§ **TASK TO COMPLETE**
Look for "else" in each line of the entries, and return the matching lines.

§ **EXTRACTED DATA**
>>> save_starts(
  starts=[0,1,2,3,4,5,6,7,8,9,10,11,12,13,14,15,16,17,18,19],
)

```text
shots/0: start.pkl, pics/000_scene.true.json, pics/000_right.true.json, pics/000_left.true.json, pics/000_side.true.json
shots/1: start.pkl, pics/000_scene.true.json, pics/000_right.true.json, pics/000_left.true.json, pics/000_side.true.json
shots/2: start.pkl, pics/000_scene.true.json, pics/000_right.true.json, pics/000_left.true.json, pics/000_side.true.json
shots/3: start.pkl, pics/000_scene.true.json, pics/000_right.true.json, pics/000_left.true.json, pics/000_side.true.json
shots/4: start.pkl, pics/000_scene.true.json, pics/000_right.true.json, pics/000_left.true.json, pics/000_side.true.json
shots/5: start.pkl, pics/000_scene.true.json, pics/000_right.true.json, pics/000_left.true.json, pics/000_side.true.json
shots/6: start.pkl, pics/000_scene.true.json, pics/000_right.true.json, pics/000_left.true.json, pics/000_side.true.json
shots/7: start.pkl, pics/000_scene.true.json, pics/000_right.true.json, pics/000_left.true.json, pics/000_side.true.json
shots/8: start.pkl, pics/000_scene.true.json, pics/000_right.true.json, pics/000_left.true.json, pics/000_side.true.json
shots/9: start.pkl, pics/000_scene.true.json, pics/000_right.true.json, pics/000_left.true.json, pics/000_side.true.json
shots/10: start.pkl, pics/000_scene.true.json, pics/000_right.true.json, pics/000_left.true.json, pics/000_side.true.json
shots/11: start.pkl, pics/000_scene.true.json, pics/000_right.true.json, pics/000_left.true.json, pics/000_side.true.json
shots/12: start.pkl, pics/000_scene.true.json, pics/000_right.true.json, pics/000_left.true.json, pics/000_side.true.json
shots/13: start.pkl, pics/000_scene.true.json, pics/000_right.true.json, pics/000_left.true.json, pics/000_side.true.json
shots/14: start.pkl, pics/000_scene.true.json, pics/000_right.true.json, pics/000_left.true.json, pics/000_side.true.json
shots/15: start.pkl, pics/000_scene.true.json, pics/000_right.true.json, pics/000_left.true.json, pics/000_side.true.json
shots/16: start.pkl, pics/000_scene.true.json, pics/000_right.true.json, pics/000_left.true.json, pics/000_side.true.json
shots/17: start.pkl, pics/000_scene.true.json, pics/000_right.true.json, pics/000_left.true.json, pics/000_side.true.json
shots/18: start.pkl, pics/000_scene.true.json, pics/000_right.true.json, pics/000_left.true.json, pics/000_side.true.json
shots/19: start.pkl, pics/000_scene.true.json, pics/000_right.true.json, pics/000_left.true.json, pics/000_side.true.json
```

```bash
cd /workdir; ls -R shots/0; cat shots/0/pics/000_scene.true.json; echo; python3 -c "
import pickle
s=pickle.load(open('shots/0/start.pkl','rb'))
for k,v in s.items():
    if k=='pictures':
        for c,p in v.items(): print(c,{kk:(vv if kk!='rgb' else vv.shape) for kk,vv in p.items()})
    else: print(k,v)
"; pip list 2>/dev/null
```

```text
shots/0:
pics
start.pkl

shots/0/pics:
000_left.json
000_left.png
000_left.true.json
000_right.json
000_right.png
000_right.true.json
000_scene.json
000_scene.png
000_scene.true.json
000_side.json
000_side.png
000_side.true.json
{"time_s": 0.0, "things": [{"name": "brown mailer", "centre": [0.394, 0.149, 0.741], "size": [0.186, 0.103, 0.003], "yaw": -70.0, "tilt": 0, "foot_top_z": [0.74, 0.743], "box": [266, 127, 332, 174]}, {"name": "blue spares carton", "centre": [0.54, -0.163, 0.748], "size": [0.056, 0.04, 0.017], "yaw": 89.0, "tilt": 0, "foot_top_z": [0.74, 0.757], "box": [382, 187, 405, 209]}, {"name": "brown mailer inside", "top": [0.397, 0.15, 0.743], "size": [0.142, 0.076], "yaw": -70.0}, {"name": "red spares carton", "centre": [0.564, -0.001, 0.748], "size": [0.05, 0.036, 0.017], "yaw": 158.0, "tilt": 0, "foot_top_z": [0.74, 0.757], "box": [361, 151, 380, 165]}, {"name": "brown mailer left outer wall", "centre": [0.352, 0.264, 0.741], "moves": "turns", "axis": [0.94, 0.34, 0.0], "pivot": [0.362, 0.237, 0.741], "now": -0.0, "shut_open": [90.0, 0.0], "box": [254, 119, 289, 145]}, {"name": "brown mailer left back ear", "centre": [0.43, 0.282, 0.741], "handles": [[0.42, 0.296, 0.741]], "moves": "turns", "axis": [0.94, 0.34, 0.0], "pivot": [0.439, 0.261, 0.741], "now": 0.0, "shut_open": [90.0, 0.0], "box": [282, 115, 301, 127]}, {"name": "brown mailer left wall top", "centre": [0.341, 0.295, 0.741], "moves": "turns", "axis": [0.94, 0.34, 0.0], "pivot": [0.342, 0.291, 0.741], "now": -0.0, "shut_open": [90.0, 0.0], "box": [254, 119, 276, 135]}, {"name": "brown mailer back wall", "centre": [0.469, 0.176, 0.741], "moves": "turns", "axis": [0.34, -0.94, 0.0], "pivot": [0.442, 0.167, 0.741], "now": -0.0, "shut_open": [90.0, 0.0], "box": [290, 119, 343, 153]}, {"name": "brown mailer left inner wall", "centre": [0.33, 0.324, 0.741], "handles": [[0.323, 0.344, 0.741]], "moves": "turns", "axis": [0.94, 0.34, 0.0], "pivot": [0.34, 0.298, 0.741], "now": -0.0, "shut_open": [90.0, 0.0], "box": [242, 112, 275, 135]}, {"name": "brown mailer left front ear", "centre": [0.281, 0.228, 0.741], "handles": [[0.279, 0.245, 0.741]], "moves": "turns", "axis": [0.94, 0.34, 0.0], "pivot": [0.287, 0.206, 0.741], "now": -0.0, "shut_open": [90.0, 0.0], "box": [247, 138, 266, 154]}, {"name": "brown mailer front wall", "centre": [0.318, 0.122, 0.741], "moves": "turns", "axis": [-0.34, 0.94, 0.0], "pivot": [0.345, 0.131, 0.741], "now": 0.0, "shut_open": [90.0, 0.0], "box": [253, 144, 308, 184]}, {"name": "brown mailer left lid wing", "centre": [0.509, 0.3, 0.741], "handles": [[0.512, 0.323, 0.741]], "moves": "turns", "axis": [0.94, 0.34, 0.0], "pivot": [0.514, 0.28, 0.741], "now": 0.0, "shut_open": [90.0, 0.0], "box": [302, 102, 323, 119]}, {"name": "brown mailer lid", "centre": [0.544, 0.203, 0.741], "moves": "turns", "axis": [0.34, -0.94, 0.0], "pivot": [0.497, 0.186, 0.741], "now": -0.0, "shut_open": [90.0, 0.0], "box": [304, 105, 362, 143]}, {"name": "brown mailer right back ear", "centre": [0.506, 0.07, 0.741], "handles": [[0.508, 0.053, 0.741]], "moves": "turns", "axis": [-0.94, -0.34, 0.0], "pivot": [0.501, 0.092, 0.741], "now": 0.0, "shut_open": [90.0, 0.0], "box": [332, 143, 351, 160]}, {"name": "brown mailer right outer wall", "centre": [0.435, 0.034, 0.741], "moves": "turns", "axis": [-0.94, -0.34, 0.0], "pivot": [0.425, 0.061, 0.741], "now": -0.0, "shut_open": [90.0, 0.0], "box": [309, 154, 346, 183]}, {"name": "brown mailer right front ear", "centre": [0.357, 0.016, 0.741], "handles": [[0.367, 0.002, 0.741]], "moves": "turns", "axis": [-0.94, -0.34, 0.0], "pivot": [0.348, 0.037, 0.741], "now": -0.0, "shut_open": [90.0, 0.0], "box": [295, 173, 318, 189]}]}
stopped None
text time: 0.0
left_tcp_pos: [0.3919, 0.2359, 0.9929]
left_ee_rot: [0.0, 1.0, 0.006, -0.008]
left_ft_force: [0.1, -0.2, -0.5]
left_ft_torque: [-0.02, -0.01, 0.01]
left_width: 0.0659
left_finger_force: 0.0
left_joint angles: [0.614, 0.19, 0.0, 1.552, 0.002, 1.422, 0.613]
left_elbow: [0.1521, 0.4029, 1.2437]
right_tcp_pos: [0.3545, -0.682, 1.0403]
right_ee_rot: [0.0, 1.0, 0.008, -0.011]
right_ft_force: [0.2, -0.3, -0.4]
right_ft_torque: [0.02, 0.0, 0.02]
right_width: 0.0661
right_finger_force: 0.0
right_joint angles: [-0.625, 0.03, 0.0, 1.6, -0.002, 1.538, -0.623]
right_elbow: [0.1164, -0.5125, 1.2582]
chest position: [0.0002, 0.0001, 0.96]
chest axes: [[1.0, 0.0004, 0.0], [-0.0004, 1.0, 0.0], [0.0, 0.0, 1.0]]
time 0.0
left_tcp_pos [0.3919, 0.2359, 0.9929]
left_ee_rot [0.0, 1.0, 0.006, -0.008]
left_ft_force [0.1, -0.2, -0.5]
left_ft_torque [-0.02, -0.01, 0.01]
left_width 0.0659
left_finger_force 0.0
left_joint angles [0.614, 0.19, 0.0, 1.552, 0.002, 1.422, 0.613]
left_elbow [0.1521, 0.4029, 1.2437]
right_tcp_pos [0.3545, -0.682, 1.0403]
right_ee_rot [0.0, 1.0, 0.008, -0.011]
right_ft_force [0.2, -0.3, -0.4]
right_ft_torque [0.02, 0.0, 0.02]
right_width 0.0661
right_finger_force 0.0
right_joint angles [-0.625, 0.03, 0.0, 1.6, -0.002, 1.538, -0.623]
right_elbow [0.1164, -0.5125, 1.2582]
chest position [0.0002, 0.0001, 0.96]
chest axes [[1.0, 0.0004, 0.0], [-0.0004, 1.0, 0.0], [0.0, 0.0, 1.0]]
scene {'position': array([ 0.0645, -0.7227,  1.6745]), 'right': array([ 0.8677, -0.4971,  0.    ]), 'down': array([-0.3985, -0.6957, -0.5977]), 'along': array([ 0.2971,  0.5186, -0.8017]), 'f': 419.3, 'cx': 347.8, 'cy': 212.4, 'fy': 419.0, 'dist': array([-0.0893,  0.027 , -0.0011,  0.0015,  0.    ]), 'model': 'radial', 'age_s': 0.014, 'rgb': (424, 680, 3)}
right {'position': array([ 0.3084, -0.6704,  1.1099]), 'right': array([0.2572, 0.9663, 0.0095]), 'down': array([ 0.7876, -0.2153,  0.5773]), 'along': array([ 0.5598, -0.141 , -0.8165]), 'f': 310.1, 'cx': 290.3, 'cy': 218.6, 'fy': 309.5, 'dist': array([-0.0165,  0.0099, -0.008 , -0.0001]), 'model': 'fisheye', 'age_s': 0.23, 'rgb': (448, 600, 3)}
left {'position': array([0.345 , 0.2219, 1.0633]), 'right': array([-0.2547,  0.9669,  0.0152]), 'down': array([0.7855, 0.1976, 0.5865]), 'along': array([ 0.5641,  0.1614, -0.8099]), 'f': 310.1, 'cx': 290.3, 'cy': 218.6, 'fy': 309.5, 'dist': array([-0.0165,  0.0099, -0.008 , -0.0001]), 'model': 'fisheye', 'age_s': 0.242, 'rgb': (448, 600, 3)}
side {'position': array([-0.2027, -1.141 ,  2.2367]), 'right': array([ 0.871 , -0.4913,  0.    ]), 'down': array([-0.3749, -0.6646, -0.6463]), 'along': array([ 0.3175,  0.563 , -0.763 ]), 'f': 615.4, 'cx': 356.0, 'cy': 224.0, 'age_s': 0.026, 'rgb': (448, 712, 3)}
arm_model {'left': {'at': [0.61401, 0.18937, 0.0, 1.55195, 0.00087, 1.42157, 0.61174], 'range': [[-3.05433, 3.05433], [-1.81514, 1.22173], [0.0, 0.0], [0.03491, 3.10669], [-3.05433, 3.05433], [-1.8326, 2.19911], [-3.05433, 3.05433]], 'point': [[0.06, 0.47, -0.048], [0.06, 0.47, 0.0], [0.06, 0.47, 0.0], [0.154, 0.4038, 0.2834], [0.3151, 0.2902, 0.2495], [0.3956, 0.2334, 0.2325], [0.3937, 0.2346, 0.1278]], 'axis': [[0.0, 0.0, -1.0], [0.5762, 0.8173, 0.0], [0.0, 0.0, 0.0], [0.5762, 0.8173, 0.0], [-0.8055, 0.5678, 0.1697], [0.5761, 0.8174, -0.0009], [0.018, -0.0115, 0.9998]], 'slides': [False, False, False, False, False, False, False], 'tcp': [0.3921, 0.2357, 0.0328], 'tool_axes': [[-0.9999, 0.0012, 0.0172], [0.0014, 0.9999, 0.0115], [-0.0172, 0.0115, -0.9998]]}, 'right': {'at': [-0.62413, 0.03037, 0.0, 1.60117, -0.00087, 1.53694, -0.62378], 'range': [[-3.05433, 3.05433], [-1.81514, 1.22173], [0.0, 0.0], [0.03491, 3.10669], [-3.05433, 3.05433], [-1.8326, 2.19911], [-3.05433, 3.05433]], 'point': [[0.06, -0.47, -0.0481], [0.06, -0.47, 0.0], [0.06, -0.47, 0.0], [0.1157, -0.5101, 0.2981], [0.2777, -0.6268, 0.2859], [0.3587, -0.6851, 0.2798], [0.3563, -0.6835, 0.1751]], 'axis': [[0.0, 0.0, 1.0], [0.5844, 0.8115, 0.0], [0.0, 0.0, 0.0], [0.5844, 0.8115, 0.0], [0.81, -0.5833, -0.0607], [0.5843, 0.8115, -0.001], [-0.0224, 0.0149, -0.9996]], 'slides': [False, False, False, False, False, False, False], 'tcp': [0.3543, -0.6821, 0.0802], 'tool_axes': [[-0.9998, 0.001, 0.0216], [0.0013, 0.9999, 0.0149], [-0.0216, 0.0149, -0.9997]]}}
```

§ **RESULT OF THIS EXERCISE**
        for c,p in v.items(): print(c,{kk:(vv if kk!='rgb' else vv.shape) for kk,vv in p.items()})
    else: print(k,v)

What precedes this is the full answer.